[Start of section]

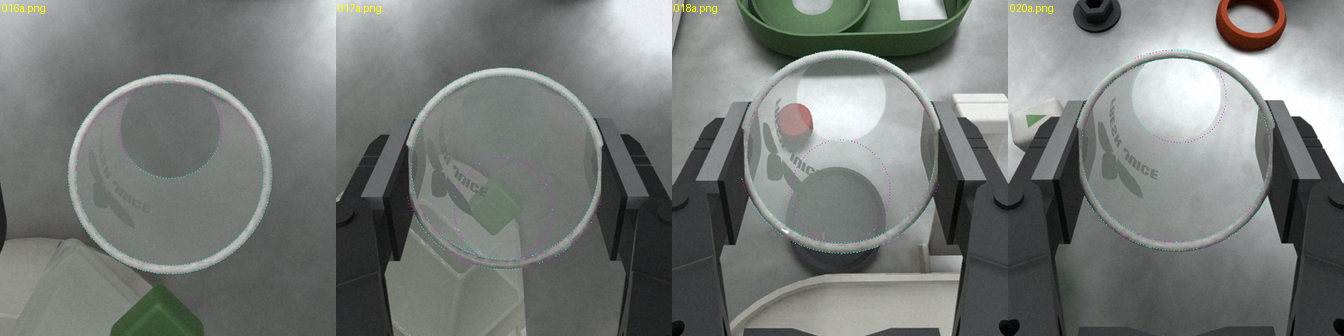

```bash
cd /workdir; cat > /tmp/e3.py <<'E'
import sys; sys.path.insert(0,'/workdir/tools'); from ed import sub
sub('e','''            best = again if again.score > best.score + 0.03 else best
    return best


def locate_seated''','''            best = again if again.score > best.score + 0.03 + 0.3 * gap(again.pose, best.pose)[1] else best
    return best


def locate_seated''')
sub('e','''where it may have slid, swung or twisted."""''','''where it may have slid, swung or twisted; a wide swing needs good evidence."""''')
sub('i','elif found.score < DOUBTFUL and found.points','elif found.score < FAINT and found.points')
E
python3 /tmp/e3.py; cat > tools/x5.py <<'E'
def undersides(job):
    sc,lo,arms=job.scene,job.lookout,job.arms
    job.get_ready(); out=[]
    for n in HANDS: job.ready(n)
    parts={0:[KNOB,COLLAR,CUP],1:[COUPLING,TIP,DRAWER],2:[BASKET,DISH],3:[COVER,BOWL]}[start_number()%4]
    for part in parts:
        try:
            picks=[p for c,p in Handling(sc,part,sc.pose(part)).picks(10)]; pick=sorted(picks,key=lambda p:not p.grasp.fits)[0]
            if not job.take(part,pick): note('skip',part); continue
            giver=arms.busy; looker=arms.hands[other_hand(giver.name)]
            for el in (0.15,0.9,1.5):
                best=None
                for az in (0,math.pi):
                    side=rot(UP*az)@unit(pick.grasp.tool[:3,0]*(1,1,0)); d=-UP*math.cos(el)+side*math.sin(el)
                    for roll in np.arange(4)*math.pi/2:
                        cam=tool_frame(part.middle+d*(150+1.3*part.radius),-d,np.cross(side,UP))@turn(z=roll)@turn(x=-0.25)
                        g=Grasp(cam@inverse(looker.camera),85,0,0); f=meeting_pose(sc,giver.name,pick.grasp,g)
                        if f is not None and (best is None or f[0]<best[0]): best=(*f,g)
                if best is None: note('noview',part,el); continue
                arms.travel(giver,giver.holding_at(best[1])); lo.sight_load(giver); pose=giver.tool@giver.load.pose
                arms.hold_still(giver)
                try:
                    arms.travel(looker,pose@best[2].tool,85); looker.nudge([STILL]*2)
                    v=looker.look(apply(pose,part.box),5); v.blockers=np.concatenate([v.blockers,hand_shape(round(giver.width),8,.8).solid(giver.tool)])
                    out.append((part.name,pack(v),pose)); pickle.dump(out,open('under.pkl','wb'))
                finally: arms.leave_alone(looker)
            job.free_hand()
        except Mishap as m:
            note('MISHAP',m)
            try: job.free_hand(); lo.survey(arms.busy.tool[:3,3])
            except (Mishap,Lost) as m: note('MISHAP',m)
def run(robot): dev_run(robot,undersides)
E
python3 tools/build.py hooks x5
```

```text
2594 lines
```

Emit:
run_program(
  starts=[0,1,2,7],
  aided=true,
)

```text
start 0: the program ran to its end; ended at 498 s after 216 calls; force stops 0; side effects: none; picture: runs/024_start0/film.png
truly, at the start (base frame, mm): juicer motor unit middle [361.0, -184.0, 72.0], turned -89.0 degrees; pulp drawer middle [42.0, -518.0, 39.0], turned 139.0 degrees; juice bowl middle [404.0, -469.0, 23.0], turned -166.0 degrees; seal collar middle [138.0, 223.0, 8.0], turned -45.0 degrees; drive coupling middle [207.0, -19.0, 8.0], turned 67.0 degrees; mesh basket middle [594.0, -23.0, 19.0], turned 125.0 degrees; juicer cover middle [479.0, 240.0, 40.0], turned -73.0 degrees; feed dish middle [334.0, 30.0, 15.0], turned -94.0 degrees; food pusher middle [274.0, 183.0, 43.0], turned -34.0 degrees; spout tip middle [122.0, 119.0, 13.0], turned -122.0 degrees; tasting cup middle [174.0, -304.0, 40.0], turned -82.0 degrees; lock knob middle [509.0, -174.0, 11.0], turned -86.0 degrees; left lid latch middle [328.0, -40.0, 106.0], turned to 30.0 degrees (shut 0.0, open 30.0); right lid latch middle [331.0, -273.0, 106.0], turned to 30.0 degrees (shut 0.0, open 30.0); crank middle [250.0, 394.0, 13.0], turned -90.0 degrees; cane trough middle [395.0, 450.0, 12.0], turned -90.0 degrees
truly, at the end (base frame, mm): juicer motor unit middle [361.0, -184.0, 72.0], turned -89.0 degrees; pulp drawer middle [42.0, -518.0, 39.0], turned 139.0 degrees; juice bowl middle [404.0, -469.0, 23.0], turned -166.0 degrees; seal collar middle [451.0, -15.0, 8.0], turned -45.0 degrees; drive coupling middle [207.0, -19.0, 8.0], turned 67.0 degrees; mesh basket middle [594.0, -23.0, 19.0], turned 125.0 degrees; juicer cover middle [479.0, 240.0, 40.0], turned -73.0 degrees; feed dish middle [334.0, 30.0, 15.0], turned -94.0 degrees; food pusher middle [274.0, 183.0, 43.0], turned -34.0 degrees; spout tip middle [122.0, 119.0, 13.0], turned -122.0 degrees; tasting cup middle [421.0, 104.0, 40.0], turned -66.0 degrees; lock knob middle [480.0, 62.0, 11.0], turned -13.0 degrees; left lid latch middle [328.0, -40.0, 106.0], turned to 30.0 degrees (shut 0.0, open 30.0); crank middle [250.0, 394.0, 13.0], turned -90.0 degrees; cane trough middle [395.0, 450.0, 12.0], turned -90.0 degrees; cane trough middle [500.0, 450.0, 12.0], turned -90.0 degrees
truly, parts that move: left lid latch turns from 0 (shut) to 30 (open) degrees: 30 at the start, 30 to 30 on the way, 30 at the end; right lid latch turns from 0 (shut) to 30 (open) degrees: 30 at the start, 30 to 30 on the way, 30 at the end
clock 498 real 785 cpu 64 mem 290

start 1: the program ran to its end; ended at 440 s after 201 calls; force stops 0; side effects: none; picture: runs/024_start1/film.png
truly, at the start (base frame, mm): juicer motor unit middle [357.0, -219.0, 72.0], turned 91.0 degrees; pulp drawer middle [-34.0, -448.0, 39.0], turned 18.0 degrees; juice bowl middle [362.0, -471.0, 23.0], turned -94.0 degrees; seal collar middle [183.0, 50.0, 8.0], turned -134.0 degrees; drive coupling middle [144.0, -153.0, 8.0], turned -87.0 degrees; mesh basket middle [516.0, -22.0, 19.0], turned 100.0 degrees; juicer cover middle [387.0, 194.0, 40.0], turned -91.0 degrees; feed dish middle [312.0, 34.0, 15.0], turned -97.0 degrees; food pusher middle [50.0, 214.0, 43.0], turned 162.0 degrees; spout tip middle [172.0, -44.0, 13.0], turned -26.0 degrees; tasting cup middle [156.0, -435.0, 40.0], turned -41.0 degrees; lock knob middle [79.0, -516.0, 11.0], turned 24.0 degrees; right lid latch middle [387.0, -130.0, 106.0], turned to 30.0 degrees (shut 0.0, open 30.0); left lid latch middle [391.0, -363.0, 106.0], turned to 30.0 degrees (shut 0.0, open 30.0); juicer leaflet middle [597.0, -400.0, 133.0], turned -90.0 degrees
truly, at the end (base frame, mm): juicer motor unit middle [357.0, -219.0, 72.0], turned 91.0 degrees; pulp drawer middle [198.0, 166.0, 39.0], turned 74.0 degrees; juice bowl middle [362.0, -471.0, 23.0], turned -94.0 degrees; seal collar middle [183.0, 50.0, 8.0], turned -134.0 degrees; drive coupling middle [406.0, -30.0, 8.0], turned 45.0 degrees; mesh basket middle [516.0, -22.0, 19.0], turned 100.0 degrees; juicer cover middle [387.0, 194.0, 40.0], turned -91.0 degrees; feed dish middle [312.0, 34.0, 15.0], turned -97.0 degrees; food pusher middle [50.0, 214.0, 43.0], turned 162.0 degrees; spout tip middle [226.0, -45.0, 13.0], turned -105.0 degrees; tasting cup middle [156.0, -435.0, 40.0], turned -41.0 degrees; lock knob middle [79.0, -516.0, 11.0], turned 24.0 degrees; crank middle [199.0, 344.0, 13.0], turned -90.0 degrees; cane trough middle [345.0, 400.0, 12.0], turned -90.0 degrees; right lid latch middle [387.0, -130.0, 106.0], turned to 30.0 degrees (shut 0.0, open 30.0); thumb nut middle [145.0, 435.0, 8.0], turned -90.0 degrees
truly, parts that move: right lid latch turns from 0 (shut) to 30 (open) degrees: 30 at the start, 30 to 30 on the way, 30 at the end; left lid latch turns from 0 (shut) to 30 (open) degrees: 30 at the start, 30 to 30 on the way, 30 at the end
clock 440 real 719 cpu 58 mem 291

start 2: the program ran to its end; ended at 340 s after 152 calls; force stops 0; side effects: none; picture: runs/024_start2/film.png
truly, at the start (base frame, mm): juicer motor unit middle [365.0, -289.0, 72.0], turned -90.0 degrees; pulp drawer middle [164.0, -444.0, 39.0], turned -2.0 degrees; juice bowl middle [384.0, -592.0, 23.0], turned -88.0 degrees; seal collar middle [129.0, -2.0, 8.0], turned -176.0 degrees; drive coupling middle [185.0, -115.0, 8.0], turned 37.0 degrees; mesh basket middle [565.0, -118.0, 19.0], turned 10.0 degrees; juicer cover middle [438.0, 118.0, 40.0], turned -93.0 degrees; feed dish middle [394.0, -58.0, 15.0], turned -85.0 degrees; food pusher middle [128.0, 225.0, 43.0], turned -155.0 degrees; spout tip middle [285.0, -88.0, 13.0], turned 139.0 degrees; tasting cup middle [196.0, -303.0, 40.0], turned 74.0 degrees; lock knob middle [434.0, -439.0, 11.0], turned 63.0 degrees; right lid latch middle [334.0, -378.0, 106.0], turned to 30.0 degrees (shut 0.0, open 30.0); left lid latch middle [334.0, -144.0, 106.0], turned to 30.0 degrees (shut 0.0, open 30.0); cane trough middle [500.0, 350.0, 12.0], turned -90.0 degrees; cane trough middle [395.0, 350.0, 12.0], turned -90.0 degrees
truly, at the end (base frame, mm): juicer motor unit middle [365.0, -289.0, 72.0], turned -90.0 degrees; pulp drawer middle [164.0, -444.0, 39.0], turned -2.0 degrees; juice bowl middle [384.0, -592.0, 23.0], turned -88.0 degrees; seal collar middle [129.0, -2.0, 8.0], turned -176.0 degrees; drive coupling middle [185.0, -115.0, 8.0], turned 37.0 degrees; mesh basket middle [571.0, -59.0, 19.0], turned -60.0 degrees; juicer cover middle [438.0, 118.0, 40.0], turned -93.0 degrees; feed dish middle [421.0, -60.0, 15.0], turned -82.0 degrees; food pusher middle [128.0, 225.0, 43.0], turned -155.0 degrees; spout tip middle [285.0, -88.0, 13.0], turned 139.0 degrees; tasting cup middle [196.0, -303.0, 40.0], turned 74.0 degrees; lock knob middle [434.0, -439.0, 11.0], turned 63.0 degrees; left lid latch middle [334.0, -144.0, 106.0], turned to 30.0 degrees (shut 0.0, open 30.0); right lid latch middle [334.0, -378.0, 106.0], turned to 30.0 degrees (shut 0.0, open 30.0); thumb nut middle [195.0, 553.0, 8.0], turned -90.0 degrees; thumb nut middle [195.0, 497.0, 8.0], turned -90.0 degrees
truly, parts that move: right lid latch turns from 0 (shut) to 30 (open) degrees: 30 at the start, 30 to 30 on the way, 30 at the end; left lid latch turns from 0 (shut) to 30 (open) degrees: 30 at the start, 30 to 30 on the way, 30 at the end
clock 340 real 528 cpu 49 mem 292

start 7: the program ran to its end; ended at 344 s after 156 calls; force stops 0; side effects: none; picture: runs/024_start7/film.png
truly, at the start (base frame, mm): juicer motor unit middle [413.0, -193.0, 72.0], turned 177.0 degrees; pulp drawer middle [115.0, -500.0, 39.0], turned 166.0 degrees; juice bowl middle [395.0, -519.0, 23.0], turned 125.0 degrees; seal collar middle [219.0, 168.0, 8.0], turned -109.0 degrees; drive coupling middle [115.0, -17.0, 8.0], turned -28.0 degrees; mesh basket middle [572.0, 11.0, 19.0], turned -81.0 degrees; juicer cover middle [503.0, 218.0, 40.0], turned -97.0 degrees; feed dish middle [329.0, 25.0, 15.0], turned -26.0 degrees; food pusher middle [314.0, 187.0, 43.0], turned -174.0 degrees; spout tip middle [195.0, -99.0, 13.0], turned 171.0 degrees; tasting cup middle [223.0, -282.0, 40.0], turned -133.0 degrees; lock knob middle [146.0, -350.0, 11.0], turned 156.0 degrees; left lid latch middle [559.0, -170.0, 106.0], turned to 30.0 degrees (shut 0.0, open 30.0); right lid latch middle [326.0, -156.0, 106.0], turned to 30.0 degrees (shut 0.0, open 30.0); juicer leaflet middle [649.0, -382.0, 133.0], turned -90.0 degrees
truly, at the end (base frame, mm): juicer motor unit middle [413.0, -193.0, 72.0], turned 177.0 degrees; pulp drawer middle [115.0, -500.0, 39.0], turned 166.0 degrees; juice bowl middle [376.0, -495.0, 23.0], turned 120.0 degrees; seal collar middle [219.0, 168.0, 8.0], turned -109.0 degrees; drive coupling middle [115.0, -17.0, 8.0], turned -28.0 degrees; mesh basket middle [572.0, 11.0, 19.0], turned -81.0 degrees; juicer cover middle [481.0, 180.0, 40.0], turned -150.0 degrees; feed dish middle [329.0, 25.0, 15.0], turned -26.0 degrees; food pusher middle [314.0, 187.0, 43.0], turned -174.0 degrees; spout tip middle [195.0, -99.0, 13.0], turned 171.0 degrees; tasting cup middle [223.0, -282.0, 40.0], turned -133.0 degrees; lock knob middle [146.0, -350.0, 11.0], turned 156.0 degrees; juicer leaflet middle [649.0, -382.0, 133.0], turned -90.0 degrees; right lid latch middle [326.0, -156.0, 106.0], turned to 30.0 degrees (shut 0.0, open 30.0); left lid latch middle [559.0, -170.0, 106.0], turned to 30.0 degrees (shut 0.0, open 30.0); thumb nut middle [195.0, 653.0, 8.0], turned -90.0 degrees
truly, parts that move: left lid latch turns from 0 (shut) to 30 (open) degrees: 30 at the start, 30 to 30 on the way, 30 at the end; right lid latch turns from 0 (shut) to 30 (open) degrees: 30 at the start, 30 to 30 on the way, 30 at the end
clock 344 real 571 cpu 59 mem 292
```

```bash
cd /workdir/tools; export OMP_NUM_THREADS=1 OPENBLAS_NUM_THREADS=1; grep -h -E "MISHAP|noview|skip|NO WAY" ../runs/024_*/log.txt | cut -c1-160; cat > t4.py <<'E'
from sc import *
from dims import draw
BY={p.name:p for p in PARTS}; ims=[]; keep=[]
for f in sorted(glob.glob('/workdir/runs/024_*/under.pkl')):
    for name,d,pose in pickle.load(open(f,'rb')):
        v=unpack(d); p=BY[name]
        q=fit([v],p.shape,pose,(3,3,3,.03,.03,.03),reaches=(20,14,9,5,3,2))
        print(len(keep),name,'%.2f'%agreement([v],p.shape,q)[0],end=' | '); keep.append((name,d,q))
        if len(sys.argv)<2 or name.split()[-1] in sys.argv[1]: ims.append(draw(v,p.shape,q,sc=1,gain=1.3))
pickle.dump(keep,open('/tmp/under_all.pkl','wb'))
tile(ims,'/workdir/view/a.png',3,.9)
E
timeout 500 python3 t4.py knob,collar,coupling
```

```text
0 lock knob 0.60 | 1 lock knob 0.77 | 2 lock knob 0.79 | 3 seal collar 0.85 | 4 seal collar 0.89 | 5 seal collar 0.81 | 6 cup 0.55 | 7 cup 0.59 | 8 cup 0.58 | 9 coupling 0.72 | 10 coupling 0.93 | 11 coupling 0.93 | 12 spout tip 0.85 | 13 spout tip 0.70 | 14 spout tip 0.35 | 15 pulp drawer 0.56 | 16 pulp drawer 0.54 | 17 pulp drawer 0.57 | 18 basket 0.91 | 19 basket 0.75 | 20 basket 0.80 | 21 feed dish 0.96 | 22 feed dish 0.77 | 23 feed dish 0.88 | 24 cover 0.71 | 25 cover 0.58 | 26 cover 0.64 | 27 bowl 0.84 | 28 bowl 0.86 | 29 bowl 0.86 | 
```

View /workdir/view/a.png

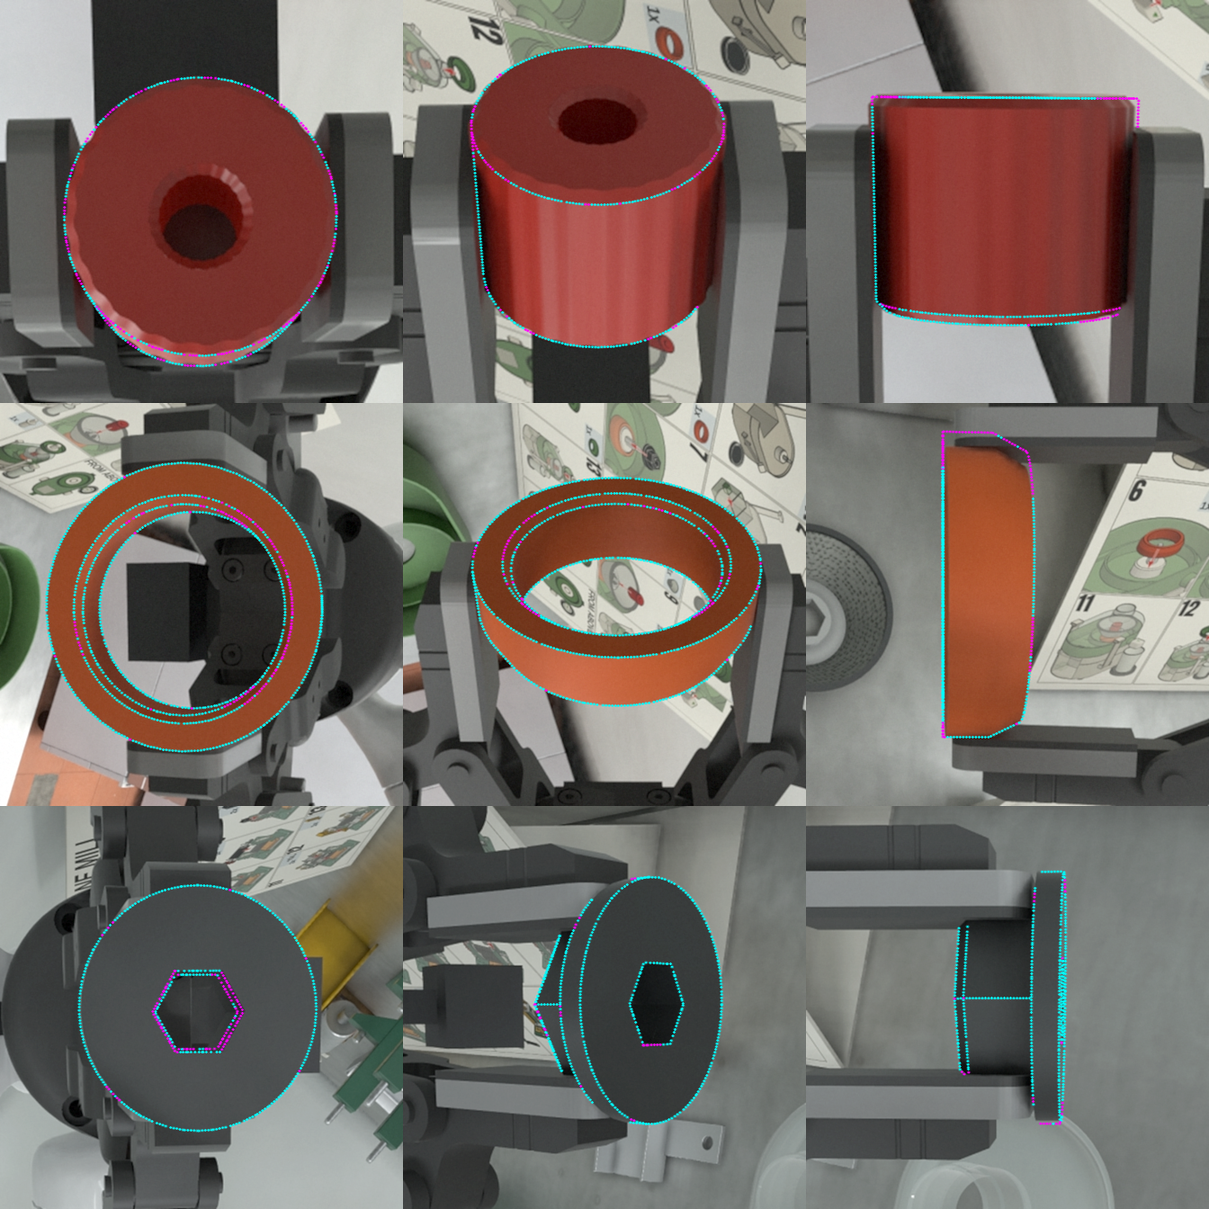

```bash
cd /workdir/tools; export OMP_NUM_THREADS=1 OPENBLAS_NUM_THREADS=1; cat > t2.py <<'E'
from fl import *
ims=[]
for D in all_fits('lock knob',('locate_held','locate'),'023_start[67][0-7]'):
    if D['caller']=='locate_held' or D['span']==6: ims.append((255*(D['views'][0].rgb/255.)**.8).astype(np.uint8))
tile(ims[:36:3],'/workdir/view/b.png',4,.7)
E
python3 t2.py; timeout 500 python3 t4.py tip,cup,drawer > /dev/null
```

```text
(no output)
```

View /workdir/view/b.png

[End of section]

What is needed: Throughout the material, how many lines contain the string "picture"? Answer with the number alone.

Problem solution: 4